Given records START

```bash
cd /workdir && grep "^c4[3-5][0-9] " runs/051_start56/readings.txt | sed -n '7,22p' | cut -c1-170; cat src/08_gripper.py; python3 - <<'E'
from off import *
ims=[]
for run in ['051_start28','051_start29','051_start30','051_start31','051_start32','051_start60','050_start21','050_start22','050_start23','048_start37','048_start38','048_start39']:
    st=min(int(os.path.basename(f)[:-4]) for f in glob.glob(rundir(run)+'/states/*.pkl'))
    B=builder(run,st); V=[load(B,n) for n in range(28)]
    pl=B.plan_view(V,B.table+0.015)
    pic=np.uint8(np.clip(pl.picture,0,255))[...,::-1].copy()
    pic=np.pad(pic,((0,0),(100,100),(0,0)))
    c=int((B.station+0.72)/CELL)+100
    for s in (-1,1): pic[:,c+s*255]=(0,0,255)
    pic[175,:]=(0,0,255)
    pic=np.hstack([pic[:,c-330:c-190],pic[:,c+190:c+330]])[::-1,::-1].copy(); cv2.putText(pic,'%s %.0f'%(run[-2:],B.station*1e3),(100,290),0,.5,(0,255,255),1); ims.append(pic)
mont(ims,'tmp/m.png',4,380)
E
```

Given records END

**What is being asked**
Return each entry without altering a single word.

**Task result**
```bash
cd /workdir && grep "^c4[3-5][0-9] " runs/051_start56/readings.txt | sed -n '7,22p' | cut -c1-170; cat src/08_gripper.py; python3 - <<'E'
from off import *
ims=[]
for run in ['051_start28','051_start29','051_start30','051_start31','051_start32','051_start60','050_start21','050_start22','050_start23','048_start37','048_start38','048_start39']:
    st=min(int(os.path.basename(f)[:-4]) for f in glob.glob(rundir(run)+'/states/*.pkl'))
    B=builder(run,st); V=[load(B,n) for n in range(28)]
    pl=B.plan_view(V,B.table+0.015)
    pic=np.uint8(np.clip(pl.picture,0,255))[...,::-1].copy()
    pic=np.pad(pic,((0,0),(100,100),(0,0)))
    c=int((B.station+0.72)/CELL)+100
    for s in (-1,1): pic[:,c+s*255]=(0,0,255)
    pic[175,:]=(0,0,255)
    pic=np.hstack([pic[:,c-330:c-190],pic[:,c+190:c+330]])[::-1,::-1].copy(); cv2.putText(pic,'%s %.0f'%(run[-2:],B.station*1e3),(100,290),0,.5,(0,255,255),1); ims.append(pic)
mont(ims,'tmp/m.png',4,380)
E
```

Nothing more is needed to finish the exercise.